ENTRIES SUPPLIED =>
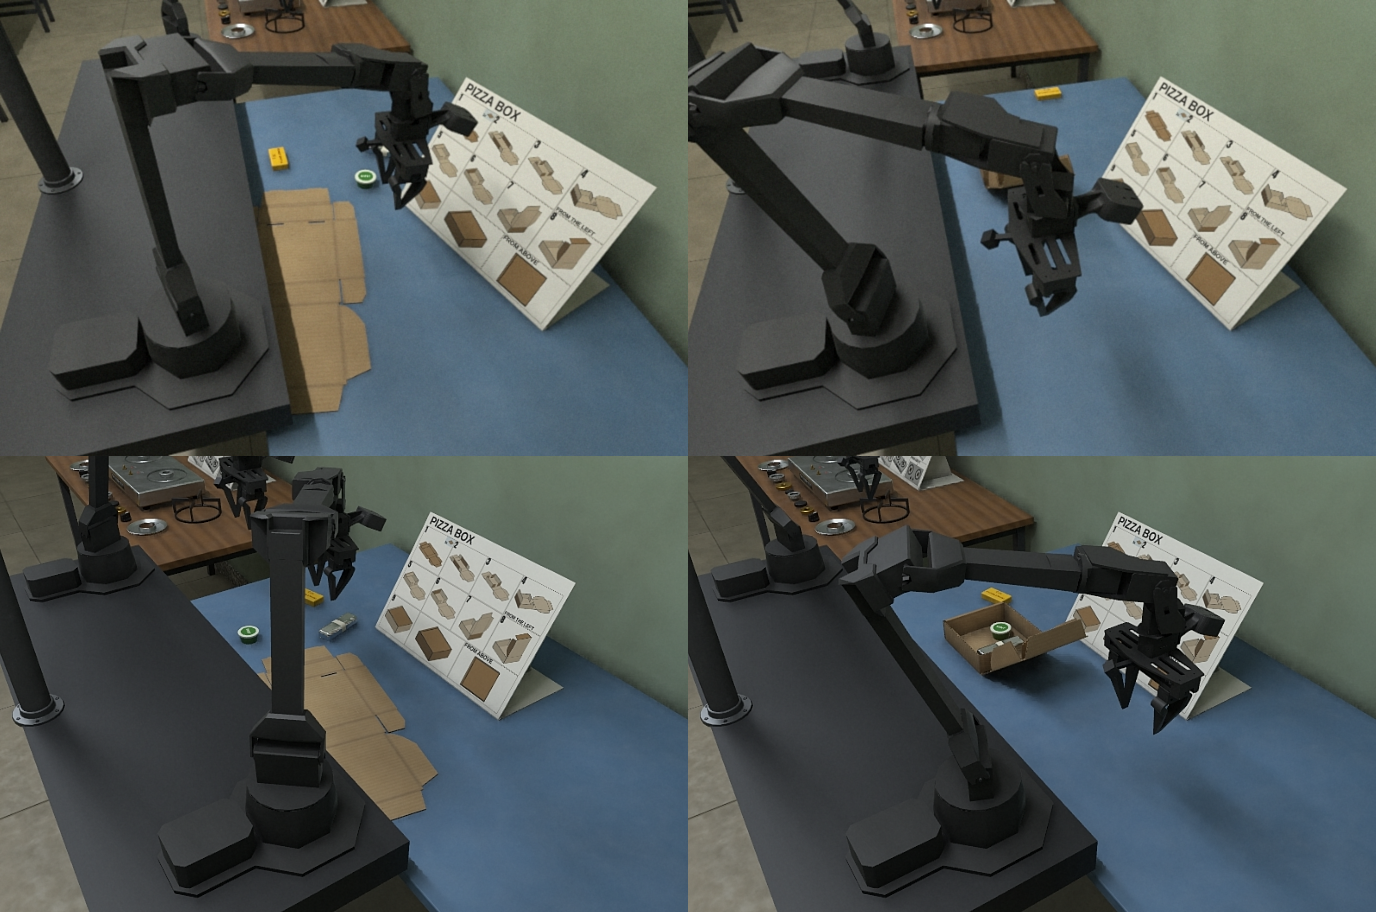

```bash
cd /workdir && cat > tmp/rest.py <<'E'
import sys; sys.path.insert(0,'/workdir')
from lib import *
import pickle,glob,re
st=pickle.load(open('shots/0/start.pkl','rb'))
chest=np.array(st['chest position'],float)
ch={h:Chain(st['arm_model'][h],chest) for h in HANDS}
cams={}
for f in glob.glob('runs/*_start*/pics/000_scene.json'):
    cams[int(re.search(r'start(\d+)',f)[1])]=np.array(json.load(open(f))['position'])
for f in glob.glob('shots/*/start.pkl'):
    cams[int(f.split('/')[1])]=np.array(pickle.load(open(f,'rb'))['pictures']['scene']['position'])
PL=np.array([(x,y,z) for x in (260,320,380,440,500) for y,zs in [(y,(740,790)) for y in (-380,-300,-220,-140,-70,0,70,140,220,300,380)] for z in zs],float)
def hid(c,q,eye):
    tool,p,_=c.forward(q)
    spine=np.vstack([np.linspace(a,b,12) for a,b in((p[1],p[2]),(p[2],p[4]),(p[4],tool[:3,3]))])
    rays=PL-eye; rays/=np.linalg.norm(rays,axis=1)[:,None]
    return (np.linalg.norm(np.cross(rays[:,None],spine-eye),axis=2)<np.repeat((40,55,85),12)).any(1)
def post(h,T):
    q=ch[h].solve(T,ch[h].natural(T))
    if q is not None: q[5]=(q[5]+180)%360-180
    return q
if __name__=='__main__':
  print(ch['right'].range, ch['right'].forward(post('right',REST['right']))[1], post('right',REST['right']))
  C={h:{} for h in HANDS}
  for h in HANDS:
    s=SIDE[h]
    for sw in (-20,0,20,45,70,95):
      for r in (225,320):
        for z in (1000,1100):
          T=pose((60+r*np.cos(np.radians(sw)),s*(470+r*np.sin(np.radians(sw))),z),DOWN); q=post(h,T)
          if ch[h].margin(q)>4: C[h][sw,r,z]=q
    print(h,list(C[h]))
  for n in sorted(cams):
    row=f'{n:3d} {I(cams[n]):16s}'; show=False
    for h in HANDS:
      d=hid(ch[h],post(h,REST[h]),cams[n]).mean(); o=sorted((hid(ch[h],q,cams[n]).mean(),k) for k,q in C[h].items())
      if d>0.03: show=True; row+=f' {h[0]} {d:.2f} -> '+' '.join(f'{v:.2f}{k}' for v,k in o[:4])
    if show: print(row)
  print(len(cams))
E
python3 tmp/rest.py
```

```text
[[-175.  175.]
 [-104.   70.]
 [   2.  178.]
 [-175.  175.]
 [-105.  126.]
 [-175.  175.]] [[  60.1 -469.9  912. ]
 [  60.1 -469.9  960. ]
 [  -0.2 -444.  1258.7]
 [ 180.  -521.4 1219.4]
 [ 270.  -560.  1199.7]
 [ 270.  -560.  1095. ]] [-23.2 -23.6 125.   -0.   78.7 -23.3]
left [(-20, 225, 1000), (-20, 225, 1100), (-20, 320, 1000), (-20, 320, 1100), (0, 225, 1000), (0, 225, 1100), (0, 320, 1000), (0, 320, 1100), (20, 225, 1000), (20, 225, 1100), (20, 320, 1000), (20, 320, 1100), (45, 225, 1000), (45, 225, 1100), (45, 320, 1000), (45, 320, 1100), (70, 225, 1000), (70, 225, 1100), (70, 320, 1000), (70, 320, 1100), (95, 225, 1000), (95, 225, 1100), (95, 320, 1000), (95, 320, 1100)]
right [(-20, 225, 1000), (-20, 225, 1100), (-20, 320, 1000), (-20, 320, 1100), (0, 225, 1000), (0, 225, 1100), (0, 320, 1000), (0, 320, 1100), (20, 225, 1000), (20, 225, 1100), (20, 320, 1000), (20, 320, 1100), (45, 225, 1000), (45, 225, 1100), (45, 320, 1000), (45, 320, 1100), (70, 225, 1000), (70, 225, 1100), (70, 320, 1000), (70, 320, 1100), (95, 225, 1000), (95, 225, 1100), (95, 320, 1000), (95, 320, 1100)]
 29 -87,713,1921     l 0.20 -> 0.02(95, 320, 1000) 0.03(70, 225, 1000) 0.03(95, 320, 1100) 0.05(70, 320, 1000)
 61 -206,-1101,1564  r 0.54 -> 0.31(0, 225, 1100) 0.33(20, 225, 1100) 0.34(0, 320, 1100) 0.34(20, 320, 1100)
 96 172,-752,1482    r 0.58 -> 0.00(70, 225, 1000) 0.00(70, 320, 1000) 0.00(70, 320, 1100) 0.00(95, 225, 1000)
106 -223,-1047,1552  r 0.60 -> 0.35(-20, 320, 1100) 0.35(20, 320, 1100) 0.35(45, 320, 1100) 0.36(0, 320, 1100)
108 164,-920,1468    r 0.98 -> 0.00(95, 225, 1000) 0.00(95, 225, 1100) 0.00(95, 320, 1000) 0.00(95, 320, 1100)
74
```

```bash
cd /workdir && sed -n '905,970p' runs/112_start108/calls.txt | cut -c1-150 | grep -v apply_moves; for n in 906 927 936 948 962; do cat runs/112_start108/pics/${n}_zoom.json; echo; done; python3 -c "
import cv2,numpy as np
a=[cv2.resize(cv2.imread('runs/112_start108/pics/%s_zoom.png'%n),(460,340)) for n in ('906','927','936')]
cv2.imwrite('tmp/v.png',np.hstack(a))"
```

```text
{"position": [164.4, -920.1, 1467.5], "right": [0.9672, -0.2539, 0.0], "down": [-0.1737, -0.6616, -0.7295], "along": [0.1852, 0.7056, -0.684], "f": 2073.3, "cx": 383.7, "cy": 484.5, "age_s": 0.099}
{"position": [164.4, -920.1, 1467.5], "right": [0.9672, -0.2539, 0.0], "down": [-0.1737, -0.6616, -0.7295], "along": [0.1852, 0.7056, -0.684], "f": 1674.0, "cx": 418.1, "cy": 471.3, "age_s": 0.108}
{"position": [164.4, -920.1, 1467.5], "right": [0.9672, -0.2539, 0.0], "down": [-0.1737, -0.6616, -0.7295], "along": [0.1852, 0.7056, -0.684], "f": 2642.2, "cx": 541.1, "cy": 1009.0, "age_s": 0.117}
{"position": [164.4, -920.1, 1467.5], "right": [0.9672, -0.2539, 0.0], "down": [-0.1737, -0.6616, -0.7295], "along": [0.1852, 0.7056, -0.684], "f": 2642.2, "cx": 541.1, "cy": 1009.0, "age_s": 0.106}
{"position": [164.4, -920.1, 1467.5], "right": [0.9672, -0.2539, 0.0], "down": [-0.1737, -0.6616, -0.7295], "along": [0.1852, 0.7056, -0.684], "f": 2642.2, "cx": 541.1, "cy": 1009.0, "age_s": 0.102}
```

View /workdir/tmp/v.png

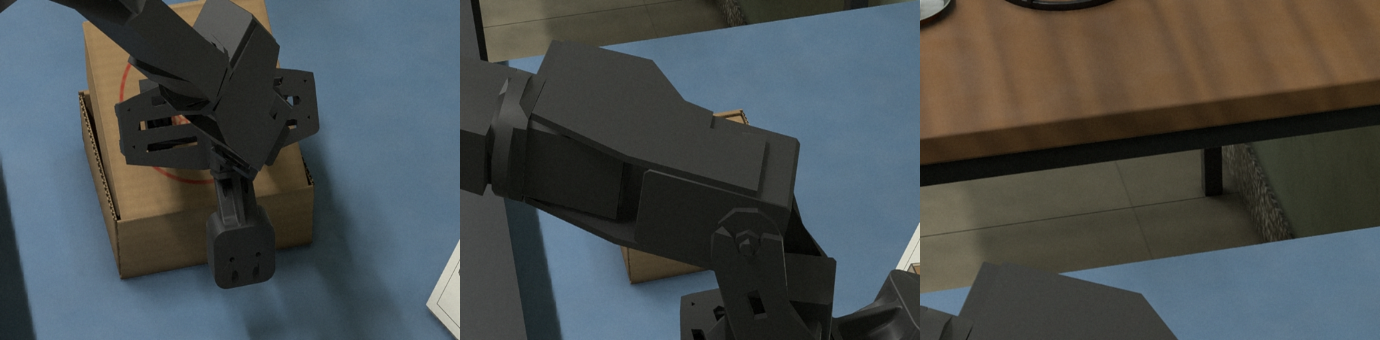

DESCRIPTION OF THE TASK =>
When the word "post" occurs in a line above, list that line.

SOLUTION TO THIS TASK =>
def post(h,T):
  print(ch['right'].range, ch['right'].forward(post('right',REST['right']))[1], post('right',REST['right']))
          T=pose((60+r*np.cos(np.radians(sw)),s*(470+r*np.sin(np.radians(sw))),z),DOWN); q=post(h,T)
      d=hid(ch[h],post(h,REST[h]),cams[n]).mean(); o=sorted((hid(ch[h],q,cams[n]).mean(),k) for k,q in C[h].items())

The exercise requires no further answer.